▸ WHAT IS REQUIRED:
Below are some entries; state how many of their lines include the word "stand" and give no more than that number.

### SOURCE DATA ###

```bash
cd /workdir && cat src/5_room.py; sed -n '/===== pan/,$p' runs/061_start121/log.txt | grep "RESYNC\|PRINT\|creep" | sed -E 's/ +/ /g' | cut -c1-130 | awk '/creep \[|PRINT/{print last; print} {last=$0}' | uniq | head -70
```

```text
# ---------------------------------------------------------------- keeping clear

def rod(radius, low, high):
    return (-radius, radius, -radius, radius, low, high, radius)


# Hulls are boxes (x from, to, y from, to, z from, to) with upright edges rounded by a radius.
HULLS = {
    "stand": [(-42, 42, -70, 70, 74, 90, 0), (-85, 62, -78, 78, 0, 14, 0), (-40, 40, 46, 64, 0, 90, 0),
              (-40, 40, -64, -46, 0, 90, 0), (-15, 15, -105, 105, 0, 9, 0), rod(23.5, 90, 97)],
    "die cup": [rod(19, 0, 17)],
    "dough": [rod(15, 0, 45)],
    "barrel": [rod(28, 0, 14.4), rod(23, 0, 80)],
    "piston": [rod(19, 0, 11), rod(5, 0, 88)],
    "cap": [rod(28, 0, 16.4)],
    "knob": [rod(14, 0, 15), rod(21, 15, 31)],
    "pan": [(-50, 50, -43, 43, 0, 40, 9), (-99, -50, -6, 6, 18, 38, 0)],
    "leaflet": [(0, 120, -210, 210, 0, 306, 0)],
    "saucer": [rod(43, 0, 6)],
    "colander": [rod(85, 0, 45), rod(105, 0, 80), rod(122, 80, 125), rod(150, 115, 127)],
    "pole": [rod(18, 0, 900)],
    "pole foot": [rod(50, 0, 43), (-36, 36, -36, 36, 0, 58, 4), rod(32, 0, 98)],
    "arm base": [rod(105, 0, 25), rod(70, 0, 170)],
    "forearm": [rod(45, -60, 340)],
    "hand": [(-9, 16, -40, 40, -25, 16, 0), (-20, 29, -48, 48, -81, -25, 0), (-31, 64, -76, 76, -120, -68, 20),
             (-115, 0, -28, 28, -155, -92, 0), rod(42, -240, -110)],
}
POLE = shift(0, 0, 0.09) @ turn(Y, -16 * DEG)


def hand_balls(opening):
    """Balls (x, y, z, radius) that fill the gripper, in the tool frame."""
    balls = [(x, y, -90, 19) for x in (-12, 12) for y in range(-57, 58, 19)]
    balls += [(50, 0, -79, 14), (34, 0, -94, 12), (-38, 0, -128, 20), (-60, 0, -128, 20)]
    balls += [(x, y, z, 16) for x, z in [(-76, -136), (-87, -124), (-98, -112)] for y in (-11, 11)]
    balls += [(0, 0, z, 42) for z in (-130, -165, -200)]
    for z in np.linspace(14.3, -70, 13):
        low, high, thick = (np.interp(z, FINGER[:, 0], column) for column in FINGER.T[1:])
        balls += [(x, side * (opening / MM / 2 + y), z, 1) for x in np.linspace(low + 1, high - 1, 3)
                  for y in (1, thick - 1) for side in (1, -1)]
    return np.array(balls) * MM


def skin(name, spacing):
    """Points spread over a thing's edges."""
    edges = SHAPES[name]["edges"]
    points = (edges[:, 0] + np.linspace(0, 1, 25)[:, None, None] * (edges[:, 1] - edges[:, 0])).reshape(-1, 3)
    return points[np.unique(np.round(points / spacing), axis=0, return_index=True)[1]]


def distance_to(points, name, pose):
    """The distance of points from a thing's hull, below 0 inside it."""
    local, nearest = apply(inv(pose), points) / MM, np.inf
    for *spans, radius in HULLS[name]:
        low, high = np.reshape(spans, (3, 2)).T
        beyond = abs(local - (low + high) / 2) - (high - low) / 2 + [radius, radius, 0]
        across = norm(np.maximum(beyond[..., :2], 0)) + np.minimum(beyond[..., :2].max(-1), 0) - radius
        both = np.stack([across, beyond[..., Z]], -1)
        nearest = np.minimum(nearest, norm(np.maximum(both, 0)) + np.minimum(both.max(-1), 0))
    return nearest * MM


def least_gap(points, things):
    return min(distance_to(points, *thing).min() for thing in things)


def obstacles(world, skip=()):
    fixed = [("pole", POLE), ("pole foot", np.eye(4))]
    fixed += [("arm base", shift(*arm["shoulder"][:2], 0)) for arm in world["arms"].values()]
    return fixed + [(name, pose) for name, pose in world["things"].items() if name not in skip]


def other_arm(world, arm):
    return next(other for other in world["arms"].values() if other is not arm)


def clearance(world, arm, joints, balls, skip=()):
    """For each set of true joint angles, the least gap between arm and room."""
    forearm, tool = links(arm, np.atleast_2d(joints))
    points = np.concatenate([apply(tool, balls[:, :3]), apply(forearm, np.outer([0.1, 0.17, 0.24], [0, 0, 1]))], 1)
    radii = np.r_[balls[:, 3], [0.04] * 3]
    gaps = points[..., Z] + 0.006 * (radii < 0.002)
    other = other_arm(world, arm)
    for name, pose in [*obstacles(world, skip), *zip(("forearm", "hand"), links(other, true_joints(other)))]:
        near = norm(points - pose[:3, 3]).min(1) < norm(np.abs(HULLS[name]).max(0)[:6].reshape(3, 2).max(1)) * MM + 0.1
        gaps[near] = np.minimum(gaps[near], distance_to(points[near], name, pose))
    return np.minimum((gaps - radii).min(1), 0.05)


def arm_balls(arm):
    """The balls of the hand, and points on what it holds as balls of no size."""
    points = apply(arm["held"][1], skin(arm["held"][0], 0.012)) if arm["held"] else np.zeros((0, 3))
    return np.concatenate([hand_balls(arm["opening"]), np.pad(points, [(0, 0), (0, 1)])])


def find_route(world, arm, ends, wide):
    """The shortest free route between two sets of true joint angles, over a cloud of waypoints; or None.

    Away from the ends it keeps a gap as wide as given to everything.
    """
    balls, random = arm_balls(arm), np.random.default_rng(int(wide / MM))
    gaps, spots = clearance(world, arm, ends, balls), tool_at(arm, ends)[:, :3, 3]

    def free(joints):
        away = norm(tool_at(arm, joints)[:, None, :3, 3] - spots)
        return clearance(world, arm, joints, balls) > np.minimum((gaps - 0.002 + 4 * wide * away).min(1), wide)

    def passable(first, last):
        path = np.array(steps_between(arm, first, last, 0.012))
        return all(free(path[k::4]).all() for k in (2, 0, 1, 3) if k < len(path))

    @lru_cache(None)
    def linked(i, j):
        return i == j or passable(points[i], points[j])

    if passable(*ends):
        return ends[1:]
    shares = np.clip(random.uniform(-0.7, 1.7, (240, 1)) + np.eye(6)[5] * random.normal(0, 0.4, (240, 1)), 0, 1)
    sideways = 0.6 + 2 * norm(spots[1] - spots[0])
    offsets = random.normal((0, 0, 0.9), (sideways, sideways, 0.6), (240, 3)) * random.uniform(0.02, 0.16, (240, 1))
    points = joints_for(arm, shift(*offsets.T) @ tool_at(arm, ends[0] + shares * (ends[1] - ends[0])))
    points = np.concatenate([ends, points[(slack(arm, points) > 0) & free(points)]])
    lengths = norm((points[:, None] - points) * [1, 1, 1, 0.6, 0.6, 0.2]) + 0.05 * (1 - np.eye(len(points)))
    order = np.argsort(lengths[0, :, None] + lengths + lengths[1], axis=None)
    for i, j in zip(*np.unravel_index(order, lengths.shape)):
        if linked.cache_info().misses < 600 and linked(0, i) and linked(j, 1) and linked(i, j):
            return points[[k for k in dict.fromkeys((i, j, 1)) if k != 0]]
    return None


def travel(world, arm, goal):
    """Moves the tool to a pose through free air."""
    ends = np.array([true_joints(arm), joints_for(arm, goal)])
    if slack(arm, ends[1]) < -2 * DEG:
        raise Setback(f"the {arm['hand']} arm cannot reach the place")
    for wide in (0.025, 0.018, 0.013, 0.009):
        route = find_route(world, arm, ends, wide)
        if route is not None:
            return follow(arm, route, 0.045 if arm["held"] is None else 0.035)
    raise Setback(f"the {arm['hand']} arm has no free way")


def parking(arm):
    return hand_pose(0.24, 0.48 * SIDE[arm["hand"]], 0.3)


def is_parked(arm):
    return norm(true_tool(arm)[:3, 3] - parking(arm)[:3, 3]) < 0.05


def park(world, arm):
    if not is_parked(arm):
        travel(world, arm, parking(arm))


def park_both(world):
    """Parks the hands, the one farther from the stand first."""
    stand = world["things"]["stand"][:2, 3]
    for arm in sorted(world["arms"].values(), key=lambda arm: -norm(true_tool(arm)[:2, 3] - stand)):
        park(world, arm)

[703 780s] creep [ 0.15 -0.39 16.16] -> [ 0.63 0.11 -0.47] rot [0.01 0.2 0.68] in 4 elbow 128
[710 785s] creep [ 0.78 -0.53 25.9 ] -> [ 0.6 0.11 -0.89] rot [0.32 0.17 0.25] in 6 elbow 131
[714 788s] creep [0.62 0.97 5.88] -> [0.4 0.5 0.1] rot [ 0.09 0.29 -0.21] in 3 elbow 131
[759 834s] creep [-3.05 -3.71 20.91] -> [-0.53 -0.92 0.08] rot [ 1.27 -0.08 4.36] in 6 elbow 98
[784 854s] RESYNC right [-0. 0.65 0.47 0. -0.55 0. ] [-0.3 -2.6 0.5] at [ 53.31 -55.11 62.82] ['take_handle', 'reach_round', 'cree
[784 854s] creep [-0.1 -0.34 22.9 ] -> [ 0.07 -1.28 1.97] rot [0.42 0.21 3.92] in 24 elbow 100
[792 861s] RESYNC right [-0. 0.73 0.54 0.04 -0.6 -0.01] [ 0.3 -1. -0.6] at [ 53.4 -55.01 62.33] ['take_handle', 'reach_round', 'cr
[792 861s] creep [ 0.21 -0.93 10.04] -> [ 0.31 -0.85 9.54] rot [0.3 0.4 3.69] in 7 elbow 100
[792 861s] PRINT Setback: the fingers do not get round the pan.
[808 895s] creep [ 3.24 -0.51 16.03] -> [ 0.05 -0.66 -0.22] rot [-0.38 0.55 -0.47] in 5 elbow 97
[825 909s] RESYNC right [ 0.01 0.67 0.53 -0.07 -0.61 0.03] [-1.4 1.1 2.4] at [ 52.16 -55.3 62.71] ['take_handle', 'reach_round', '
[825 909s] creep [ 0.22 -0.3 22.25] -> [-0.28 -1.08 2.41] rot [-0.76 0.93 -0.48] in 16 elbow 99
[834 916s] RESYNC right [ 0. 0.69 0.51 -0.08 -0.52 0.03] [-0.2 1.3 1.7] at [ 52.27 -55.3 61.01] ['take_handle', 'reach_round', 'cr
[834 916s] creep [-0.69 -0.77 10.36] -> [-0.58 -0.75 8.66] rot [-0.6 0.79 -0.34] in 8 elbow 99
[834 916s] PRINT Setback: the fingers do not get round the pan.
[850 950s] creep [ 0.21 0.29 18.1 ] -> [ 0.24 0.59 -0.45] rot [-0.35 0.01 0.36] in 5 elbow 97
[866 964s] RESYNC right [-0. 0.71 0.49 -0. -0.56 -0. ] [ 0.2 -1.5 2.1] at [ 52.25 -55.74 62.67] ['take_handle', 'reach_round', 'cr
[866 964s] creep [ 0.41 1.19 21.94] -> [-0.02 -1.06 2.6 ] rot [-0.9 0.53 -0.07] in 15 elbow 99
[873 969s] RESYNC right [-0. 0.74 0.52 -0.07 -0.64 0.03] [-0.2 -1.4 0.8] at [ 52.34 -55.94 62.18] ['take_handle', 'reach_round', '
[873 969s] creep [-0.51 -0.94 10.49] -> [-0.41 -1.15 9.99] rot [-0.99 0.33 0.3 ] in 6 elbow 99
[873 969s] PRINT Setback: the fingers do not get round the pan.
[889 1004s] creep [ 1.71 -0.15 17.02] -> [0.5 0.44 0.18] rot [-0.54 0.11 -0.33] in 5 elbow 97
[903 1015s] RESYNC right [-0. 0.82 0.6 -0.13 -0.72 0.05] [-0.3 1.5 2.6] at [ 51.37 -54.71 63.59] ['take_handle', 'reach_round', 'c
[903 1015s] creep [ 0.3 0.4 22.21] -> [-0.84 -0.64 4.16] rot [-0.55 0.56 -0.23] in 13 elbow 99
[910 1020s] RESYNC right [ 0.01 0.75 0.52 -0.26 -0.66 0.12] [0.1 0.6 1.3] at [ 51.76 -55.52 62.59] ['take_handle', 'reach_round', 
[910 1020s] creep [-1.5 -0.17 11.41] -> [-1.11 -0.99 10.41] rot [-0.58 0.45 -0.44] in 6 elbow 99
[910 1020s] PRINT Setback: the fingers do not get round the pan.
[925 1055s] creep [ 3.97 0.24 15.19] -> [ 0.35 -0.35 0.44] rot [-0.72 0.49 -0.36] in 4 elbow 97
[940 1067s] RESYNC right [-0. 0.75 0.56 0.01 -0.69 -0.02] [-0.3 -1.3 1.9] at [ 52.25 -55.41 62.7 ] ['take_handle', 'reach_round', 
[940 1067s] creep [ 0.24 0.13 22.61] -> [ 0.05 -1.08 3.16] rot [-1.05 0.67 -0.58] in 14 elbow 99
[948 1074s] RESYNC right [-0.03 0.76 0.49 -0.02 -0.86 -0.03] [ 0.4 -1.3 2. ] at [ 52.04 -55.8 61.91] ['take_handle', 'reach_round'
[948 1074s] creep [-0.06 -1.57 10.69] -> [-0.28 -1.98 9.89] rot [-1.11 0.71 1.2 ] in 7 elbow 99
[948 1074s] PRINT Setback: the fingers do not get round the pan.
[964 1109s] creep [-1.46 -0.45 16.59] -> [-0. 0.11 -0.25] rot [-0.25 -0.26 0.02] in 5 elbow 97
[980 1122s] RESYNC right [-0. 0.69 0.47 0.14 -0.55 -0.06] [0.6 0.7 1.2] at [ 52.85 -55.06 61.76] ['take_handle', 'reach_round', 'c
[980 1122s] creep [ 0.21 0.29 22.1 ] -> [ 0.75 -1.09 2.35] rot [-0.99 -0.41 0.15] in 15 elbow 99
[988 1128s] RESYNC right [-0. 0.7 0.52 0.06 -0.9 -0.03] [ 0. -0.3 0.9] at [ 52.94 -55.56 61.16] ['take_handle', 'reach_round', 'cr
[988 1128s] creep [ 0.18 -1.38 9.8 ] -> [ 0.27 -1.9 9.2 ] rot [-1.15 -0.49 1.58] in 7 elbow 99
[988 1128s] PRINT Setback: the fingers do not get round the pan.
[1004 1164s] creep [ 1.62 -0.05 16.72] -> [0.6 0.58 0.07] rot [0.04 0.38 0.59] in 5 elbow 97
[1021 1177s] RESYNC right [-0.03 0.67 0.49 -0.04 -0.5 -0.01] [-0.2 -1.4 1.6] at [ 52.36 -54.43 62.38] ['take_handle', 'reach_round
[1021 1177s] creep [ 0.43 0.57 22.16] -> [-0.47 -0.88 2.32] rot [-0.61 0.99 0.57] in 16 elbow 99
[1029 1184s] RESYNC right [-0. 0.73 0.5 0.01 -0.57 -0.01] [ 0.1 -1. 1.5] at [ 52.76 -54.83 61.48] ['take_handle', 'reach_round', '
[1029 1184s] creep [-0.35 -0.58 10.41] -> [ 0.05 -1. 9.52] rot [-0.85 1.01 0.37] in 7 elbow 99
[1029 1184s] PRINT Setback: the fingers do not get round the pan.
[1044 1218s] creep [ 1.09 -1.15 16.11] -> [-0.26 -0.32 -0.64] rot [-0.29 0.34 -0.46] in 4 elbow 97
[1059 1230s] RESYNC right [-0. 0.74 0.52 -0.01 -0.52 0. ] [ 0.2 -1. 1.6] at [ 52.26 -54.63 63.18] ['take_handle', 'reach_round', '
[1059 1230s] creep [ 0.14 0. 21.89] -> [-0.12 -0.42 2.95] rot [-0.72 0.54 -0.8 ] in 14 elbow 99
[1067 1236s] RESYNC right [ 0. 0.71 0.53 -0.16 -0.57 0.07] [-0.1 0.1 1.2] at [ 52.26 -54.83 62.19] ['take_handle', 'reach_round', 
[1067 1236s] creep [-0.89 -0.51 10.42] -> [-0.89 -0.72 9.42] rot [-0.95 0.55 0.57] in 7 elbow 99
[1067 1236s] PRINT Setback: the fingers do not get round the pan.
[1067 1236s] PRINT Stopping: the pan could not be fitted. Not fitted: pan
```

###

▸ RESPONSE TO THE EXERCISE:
4